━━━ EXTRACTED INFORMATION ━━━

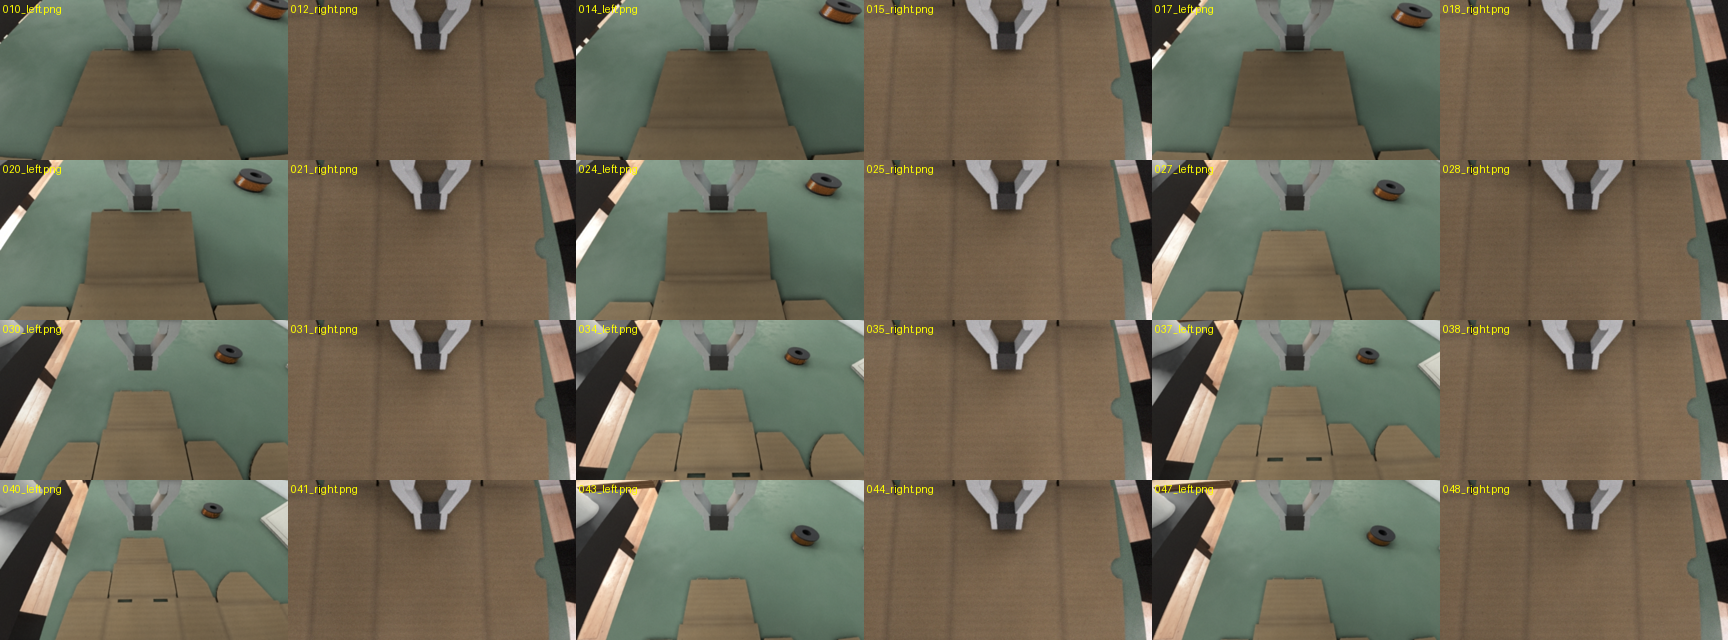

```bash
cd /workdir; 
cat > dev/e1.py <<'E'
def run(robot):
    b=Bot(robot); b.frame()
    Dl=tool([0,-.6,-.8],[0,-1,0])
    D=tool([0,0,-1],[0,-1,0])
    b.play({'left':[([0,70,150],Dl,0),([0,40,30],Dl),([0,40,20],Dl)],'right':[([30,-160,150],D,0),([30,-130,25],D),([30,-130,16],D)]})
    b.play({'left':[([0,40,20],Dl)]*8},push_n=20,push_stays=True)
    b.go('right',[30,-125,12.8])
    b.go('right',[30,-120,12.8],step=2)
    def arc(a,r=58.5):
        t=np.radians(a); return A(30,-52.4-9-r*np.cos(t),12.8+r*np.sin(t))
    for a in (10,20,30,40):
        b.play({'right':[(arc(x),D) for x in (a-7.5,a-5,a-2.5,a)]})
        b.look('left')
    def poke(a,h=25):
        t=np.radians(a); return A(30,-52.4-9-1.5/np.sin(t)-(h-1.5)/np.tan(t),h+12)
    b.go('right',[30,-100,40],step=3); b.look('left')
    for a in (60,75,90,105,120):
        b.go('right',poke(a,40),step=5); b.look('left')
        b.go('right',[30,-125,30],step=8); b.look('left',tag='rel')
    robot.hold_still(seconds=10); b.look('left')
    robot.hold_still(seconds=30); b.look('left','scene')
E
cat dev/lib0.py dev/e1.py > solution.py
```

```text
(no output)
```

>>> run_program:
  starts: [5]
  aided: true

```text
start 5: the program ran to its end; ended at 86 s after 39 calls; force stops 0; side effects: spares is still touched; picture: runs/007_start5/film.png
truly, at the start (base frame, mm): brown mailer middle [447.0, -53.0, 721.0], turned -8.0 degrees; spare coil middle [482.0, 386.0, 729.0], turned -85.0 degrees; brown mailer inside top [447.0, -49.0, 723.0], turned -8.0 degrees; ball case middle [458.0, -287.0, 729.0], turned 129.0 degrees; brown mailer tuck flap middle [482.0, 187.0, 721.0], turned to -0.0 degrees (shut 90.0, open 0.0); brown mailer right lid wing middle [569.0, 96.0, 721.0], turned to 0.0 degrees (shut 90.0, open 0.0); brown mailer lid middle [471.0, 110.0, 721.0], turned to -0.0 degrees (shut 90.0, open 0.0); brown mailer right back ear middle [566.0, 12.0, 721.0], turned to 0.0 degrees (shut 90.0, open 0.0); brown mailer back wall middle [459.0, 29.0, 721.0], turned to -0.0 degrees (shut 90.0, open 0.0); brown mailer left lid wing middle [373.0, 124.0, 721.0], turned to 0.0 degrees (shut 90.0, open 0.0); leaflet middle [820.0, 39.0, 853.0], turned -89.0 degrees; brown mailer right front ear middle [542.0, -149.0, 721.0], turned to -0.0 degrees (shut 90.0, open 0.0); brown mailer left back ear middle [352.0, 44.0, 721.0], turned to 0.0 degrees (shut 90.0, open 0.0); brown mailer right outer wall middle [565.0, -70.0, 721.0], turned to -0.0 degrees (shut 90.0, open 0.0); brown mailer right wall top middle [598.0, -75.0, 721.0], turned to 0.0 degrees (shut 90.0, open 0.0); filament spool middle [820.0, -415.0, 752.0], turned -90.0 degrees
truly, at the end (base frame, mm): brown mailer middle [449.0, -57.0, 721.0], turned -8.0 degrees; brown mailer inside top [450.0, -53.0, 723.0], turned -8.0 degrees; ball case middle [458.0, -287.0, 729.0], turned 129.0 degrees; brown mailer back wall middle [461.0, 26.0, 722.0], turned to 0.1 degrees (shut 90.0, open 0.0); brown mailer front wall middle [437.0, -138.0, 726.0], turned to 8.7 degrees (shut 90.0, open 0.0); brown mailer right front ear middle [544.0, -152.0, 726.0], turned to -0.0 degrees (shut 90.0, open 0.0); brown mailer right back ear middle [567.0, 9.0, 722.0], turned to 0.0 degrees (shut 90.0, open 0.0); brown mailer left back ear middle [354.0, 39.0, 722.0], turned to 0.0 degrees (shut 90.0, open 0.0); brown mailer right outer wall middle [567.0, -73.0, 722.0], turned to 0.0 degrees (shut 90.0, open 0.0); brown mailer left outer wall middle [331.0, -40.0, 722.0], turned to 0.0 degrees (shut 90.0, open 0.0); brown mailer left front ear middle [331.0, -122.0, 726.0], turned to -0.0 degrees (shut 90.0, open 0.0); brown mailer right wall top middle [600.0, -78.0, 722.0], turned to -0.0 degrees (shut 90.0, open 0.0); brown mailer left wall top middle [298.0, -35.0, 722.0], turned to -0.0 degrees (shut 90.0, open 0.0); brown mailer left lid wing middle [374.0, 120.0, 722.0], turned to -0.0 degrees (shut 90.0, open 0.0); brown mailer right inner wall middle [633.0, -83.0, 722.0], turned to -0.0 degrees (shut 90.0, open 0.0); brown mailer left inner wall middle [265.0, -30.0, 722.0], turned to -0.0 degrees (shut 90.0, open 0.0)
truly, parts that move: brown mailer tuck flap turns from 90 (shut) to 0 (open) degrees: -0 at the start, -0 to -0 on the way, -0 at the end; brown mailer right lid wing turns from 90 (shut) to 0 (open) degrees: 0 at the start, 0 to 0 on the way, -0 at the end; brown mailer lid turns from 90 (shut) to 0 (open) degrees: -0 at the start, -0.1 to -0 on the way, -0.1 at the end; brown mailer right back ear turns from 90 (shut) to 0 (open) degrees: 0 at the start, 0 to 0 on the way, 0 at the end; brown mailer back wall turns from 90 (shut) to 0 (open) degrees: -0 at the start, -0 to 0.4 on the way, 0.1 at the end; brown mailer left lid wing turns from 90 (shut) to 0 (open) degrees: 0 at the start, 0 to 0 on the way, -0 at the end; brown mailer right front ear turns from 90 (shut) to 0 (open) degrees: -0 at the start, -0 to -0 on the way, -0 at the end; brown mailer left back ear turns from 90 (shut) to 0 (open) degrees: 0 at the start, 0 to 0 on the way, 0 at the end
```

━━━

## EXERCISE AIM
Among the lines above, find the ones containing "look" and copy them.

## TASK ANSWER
        b.look('left')
    b.go('right',[30,-100,40],step=3); b.look('left')
        b.go('right',poke(a,40),step=5); b.look('left')
        b.go('right',[30,-125,30],step=8); b.look('left',tag='rel')
    robot.hold_still(seconds=10); b.look('left')
    robot.hold_still(seconds=30); b.look('left','scene')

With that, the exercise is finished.